I'm on annual leave until after Easter now. My first day of annual leave was Thursday, and included a trip to the brand new mass vaccination facility in Cardiff Bay. It used to be Toys'R'Us, so it was a little bit odd going back into an environment I used to know quite well.
It was the first day the centre was open, which I didn't realise when I took the appointment. I walked in and immediately met my colleague Nick, who works for the Service Improvement Team in the health board and is an expert in systems design in healthcare. He was tracking how long it took people to go through the process. It took me 7 minutes, and that included a comprehensive discussion with the nurse about the relative risks.
The streamlined efficiency illustrates something I have long believed about healthcare - if people who know how to organise healthcare processes are given the opportunity to design them from scratch then they will work really well. Most healthcare processes have accreted organically over time and reflect the needs of healthcare providers rather than focusing on the overall strategic aim. In this case, the aim is to get as many needles into as many arms as possible in a safe environment, and it worked really well.
I had the Oxford Astra-Zeneca jab and had heard from a number of people that the side effects could be rough. I was fine until the early evening when a headache started to develop. Within a couple of hours I had a temperature and was shivering. I felt very poorly - so rough that Cathy had to help me get changed for bed - and had a bad night's sleep as a result.

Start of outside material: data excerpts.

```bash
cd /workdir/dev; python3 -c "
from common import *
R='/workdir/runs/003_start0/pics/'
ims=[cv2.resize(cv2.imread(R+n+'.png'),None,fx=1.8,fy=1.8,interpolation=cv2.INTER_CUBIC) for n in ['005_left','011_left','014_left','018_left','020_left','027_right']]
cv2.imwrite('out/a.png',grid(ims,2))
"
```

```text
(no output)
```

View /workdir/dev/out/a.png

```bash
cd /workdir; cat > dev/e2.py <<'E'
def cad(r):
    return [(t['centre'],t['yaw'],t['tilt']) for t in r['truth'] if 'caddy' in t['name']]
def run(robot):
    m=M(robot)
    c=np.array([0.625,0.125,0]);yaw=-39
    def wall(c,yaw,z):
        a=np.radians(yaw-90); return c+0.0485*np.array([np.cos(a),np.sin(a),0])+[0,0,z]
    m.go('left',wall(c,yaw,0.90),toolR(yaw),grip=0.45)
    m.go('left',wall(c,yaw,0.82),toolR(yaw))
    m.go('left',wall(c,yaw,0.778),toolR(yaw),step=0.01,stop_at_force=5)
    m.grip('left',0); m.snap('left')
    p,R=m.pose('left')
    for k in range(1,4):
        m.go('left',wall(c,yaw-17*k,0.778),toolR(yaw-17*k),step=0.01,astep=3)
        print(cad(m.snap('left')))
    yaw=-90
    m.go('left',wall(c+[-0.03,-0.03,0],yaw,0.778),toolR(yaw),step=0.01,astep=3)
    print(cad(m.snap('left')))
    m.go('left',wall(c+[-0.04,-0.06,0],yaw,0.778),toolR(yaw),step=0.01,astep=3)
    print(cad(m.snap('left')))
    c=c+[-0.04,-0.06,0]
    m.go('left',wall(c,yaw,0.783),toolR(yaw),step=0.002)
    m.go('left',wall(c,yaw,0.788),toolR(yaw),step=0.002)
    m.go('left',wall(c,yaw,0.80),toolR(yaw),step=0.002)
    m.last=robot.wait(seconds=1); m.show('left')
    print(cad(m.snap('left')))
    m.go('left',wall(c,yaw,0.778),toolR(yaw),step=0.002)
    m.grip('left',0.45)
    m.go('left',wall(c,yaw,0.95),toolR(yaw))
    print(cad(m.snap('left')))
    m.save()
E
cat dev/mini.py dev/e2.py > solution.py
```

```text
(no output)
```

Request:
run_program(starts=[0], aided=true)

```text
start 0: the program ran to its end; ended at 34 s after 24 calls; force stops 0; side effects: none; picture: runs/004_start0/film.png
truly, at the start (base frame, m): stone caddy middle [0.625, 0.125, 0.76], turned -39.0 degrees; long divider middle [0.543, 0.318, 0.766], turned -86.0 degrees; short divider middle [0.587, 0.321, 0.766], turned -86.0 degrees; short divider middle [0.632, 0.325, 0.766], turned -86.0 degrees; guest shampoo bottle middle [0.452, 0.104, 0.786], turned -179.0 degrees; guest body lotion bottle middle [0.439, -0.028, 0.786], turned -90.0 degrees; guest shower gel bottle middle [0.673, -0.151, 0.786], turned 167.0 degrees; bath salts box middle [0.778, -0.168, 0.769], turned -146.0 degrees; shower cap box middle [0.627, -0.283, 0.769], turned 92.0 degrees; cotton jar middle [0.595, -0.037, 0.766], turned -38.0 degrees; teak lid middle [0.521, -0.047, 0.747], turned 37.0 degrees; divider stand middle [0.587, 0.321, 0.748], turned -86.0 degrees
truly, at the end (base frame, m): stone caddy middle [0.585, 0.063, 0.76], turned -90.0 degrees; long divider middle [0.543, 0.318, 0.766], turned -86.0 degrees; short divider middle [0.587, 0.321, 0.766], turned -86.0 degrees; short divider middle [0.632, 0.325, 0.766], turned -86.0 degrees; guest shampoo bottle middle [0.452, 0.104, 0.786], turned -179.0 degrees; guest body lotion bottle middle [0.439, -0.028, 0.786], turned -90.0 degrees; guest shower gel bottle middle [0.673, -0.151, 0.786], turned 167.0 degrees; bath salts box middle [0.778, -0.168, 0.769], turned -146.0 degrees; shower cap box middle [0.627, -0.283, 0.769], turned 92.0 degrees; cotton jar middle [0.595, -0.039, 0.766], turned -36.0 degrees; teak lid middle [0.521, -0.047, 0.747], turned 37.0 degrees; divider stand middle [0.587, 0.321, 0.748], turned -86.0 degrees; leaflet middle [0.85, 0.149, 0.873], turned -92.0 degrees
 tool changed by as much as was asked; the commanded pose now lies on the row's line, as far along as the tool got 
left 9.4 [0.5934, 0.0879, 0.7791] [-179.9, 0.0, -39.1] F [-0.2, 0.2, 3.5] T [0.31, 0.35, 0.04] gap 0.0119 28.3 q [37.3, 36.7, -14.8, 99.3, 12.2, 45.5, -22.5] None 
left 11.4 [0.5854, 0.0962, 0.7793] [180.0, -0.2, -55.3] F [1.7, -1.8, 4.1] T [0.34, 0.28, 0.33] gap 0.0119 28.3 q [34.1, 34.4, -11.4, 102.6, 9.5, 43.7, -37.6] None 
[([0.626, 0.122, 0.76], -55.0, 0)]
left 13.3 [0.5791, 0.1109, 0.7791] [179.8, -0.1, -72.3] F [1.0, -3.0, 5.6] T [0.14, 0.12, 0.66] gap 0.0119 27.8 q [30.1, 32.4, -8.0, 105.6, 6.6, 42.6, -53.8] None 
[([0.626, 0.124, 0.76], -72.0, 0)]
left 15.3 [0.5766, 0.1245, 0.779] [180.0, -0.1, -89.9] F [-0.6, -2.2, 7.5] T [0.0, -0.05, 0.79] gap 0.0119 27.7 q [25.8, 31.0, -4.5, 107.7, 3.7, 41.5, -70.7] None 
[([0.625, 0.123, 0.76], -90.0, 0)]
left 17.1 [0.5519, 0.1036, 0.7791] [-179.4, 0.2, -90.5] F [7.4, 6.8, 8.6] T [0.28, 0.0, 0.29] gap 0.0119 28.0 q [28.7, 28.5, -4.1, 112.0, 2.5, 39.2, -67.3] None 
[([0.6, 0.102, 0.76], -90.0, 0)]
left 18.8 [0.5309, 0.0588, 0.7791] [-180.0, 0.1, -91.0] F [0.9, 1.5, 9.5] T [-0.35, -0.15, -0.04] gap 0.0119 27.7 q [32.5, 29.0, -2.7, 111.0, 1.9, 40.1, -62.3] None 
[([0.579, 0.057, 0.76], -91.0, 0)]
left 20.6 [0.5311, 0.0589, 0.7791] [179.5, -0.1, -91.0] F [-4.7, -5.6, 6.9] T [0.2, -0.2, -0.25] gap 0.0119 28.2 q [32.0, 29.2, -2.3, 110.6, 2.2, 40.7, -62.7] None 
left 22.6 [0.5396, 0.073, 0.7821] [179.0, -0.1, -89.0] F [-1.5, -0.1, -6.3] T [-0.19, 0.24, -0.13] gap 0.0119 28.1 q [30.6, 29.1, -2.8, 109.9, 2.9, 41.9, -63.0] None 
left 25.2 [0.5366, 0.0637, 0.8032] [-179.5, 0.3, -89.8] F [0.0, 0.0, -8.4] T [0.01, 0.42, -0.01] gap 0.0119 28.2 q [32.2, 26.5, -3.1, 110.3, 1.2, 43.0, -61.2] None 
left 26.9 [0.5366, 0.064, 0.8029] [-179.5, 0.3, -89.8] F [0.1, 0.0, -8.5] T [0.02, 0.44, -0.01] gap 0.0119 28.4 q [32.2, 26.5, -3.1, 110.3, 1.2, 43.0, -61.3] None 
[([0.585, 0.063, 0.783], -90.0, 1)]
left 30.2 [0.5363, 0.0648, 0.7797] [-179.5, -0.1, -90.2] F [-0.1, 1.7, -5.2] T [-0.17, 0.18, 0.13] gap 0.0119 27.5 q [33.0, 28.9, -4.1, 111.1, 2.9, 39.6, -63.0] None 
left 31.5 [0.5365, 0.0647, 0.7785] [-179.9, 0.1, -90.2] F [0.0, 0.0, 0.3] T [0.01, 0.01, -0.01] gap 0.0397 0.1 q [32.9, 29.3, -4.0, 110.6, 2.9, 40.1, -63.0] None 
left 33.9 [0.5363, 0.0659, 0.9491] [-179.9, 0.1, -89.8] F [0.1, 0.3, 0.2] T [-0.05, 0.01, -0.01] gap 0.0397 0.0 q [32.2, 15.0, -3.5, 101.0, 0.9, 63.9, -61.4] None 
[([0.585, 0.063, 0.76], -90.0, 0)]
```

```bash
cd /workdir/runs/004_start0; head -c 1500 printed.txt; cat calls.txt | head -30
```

Yesterday I felt fragile first thing and stayed in bed late, but started feeling stronger by lunchtime. A good shower helped. Today I have felt even better again, in fact, I've felt better than I have done for a while, and was able to take advantage of the release in Lockdown rules to go and sit in the back garden of my friends' new house.
The side effects to the vaccine are apparently a sign that the body is producing antibodies to the nasty Covid-19 virus. Hopefully my rough few hours mean that I am now chock-full of antibodies and immune to the bug that has stopped the world. I'm looking forward to things starting to open up again, especially now I'm fully vaccinated.